If you have read Mamang Dai before, you don’t need a recommendation to read The Black Hill. You would have already bought a copy and read it at leisure during one of the long weekends we have had recently.
For Mamang Dai doesn’t write unputdownable books, she writes books that take you over and haunt you, books that seep into you and colour your soul, that wake your consciousness to other stories, other histories, and other ways of seeing and reading the world.
If you thought her The Legends of Pensam was an unusual novel, one that wove together legends, myths and histories, you must have also learnt to expect the unusual from Mamang Dai. Here is another such book—written with her trademark style, one that paints landscapes and mindscapes with such ease and finesse, that one flows into another.
Lives intersect, people pass each other and then meet in impressive and meticulous plotting, and histories collide and create stories that pass away through the mists of time.
And yet she talks about significant phases of history. This novel is about French missionary presence in what is now Arunachal Pradesh, and Assam. It is a story of colonial expansion, and missionary zeal and brave foolhardiness.
It is the love story of Gimur and Kajjinsha, the latter a historical figure who was hanged for the killing of Christian missionaries Father Krick and Augustine Bourry in the 1850s.
You can already see that the lives of Kajinsha and the missionaries collided, ending badly for all three, but how they met, what actually happened, the nature of their interaction, the lives of all these four characters, as chronicled in this book, is born of Mamang Dai’s imagination. And what a birth it is. She has the restless chieftain, Kajinsha, a man of the mountains, one who can sense his way to his destination, one who values most his independence, fall in love with a girl from a different tribe and place, Gimur. They elope to a life of love together, one that proves more elusive than anyone would think.
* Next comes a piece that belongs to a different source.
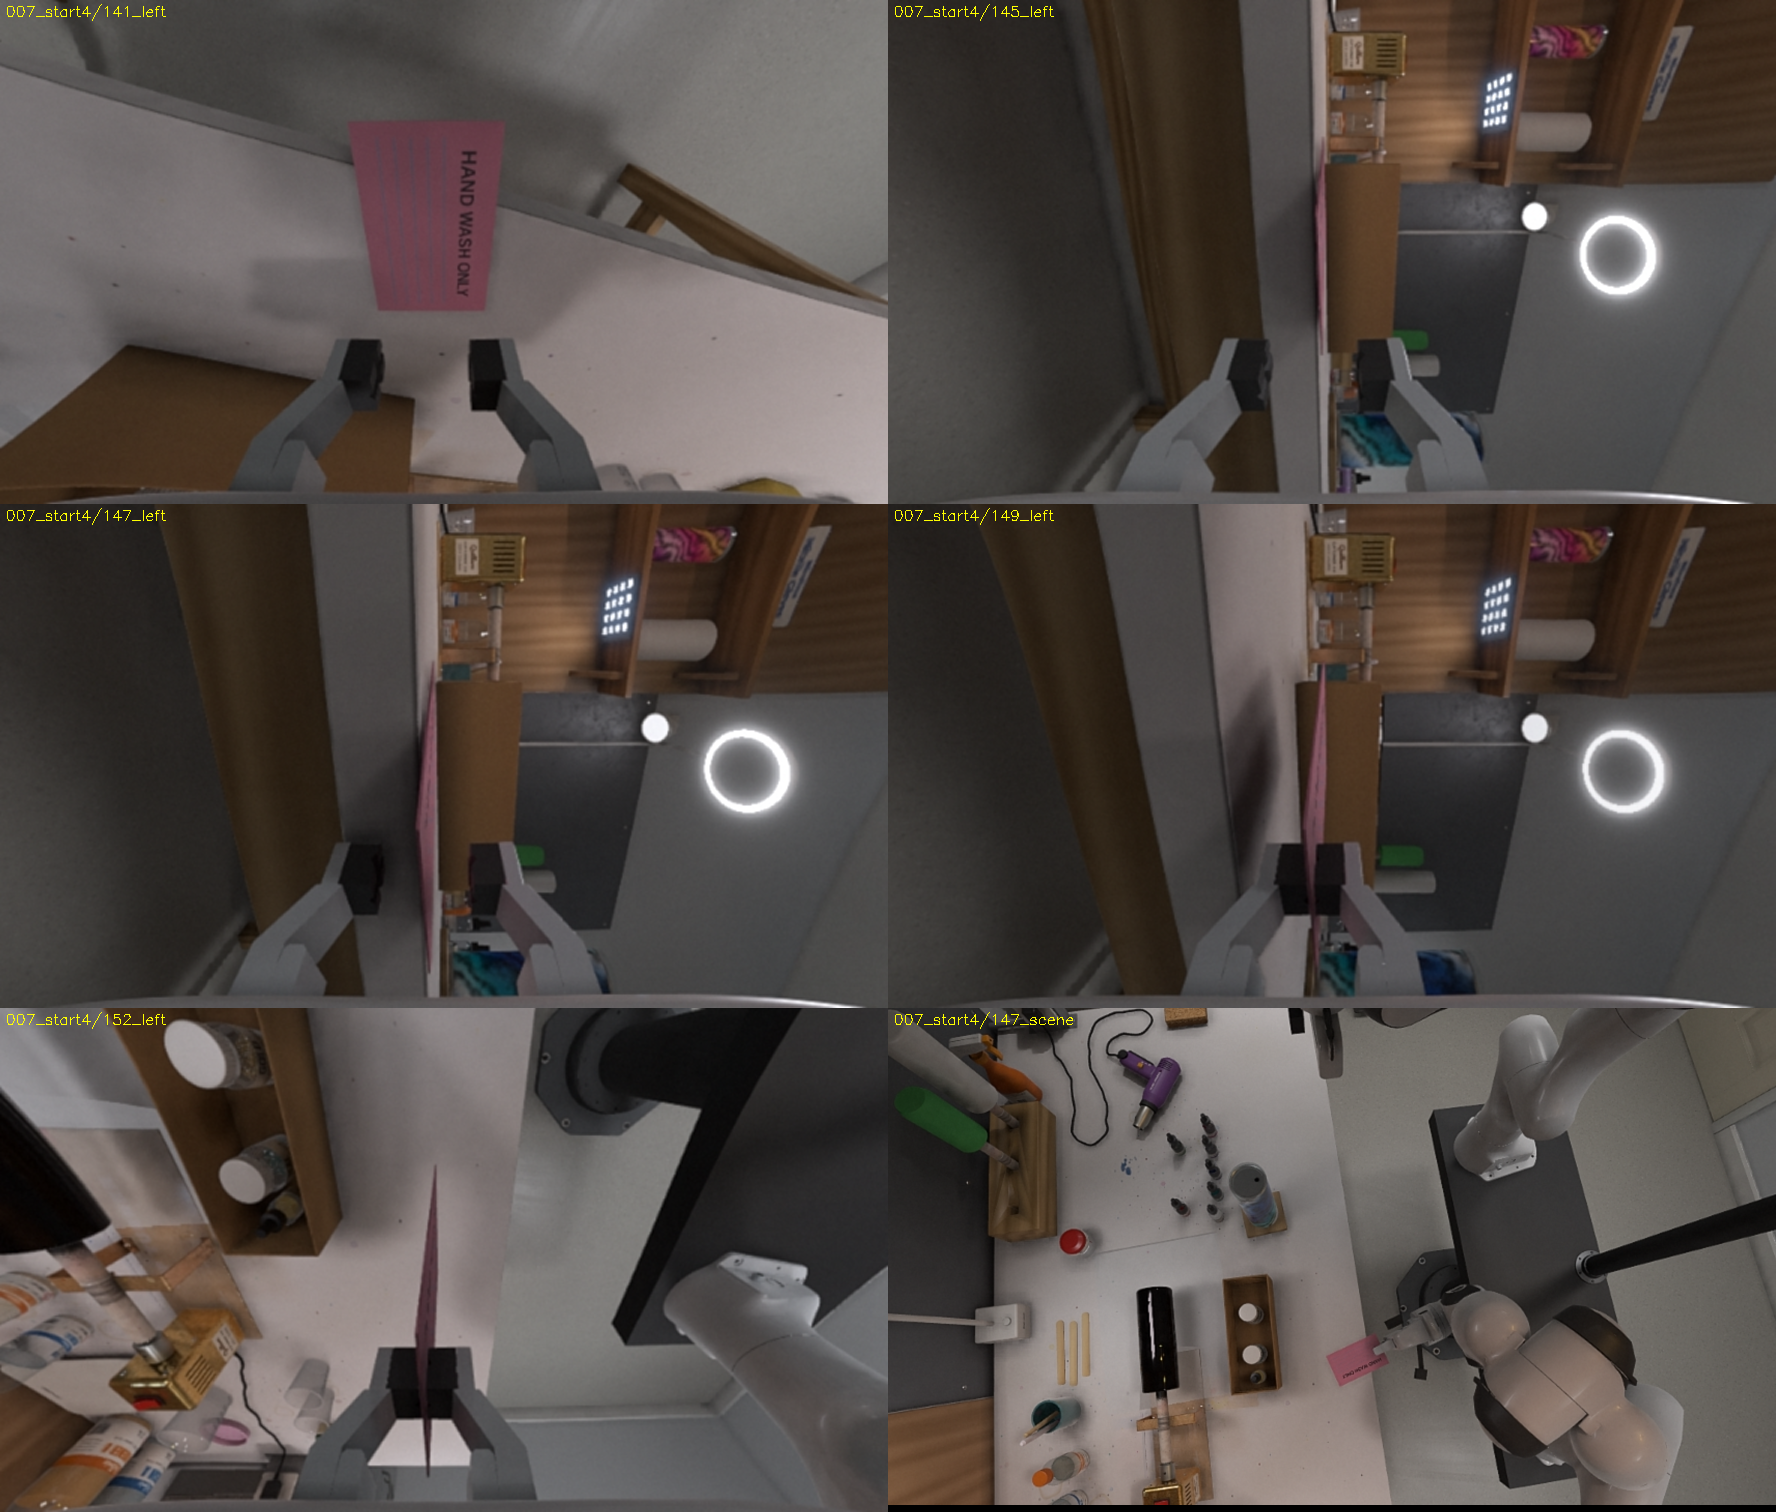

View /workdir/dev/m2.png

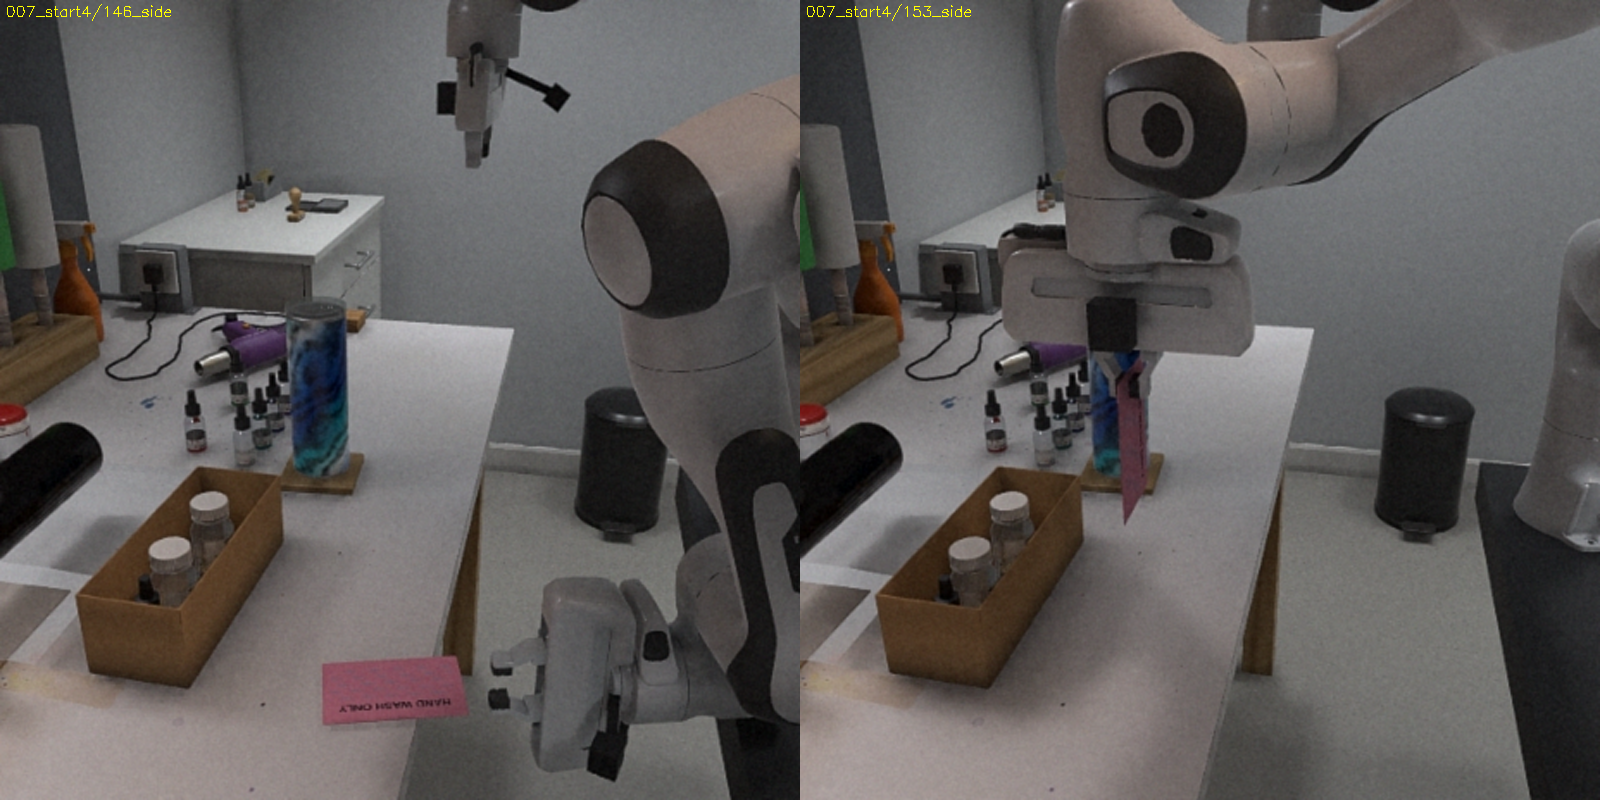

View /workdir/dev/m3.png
The missionary of love, Father Krick, lands up in their part of the world, in search of a route to Tibet, which he finds with the help of locals, who help him for reasons of their own.
His travels take him through Gimur’s village, and through Kajinsha’s country, and he is strangely fascinated by Gimur’s tribe and Gimur herself. They glimpse each other in sickness and in health, they challenge each other’s convictions, and they share fascination for the unknown, both in search of love.
The complicated relationships between people and tribes, the political machinations of tribal chieftains and colonisers, the changes wrought by the British presence, and the always strange and complex nature of love, make for a plot that sucks you in and spits you out at the end. We are all part of stories, stories that are significant, hugely important to us and to others who share our time and space, but who cares? Will the stories even survive the changes of time? Does it matter at all in a universe that has seen it all, seen it again and again, where the material never changes and can be found in all places at all times?
It is typical Mamang Dai that we read a historically located novel, one that makes us aware of places and times we are so distant from, filling in the blanks in our historical knowledge and imagination, and we end up philosophising about the nature of narratives in the grand and elemental story of the universe, full of incidents and accidents.